Сейчас она вспомнила, что сегодня не была в бюро и даже не предупредила Минза, а там столько срочных дел ждало ее. Разумеется, кому-то пришлось их выполнить. Наверное, панне Стопиньской.
«Какая же это каторга! — подумала она. — Завтра нужно будет извиняться, объясняться, оправдываться. У меня уже действительно нет на это сил». Она в самом деле страшно устала, как морально, так и физически, до крайности, до отупения. И чувствовала полное безразличие по отношению ко всем делам, которые не касались непосредственно Литуни. Только поэтому на следующий день она отнеслась довольно спокойно к выговору Минза и наглым замечаниям панны Стопиньской.
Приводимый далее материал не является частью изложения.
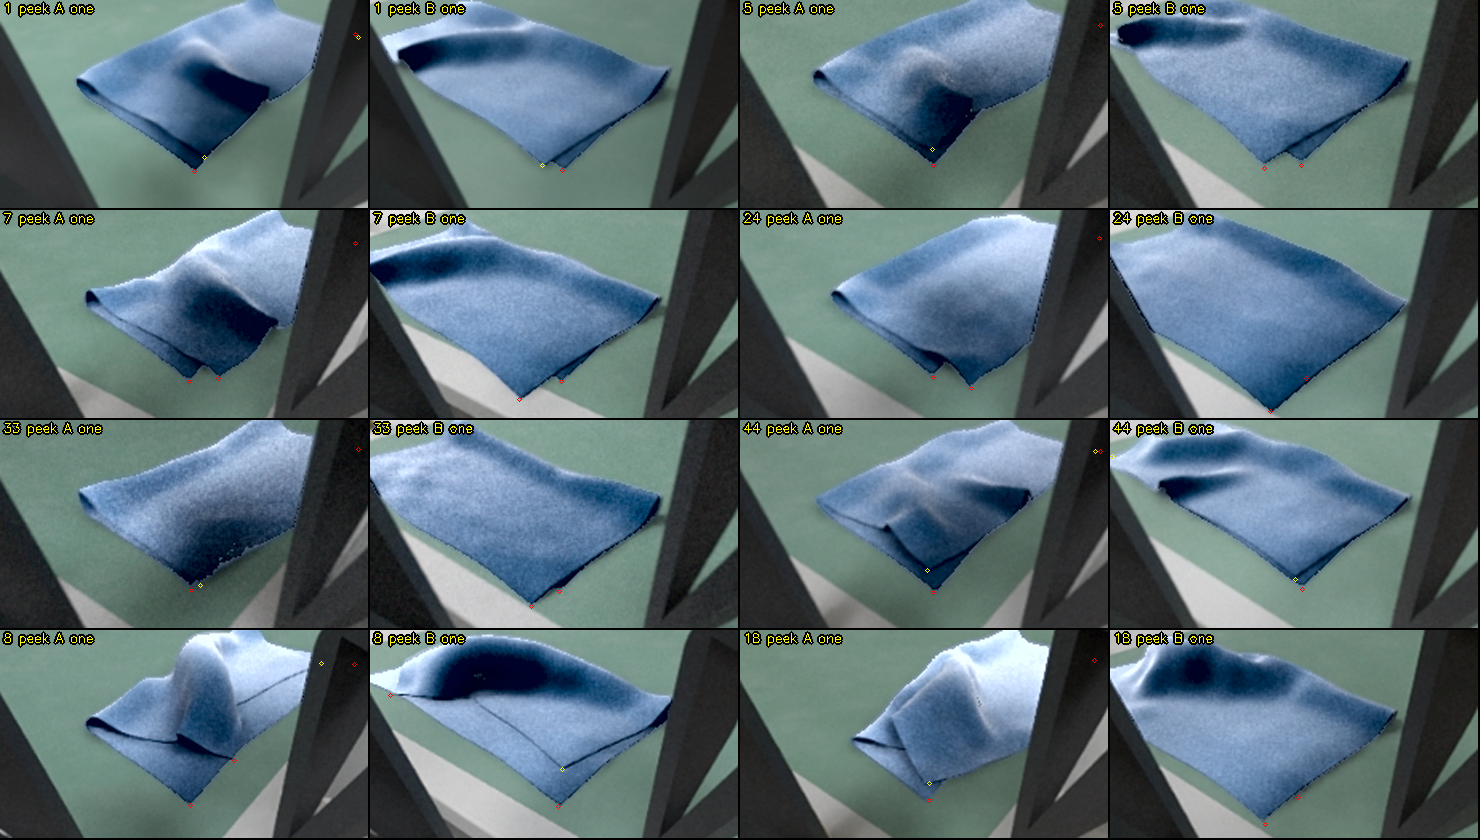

— Просто понять не могу, — говорила панна Стопиньская, — как можно так пренебрежительно относиться к своим обязанностям?
— Потому что у вас нет ребенка, которому угрожает смерть или слепота, — грустно ответила Анна.
— Извините, но это ваше личное дело.
— Это мой первейший долг. Я прежде всего мать.
— При чем же здесь ассоциация «Мундус»? Для фирмы это безразлично. Если получаете деньги, то следует выполнять принятые на себя обязательства. Если бы каждый работник свои личные неприятности считал достаточным оправданием для невыполнения доверенного ему задания, то следовало бы все предприятия и учреждения заменить филантропическими. Довожу до вашего сведения, что за вчерашнее отсутствие на работе дирекция решила высчитать из вашего оклада тридцатую часть.
Анна ничего не ответила. Вычеты за отсутствие были нововведением, установленным недавно Минзом, разумеется по предложению панны Стопиньской. Эта злая женщина просто страдала манией введения в бюро какой-то тюремной дисциплины, жесткого, строгого режима, уставного шпионажа, доносительства, почти полицейского контроля. Анна не могла отрицать, что все это шло на пользу фирме, она лишь удивлялась стимулам ожесточенности панны Стопиньской. Правда, она делала карьеру, но какую радость это могло принести ей? Даже Минз, у которого она пользовалась полным признанием и таким доверием, что он по нескольку дней, случалось, не приходил в бюро, и тот ее не любил, а остальные? В бюро ее просто не терпели. И более того, это была ненависть. Некоторые льстили ей и всячески угождали, тех она принимала снисходительно. Но большинство она подвергала самой настоящей травле. Она была болезненно завистлива и мстительна. Мстила она безжалостно, а о замахе на свое всевластие не забывала никогда. О том, что она всегда умела поставить на своем, свидетельствовал хотя бы тот факт, что, как только директор менял ее распоряжение, каким-то таинственным образом случалось так, что предприятие несло потери.
О личной жизни пани Стопиньской в «Мундусе» ничего не знали. Ходили, правда, разные сплетни: рассказывали о каком-то дантисте, который сбежал из-под самого алтаря, о художнике, которого она любила без взаимности, и разное другое.
Анна не интересовалась этим и в принципе не верила сплетням, хотя в данном случае нетрудно было поверить, что у этой некрасивой сухой женщины могли быть в жизни разные приключения и невезения, за которые она сейчас мстила всем.
Само чувство мести до сего времени было Анне тоже непонятным. Она узнала его только с болезнью Литуни. Вначале хотела даже написать на панну Зосю жалобу в полицию. За заражение ребенка той страшной болезнью она должна была отсидеть несколько лет в тюрьме. Однако с течением времени, когда началось выздоровление Литуни и врачи заверили, что к ней полностью вернется зрение, у Анны осталась лишь обида на бонну.
— Обижайся только на меня, только на меня, — говорил Владек Шерман, — всему виной только моя простодушность.
— Я обижена и на тебя. Но и та мерзкая девица не заслужила жалости. Ты же не убедишь меня в том, что она не вела беспорядочную жизнь?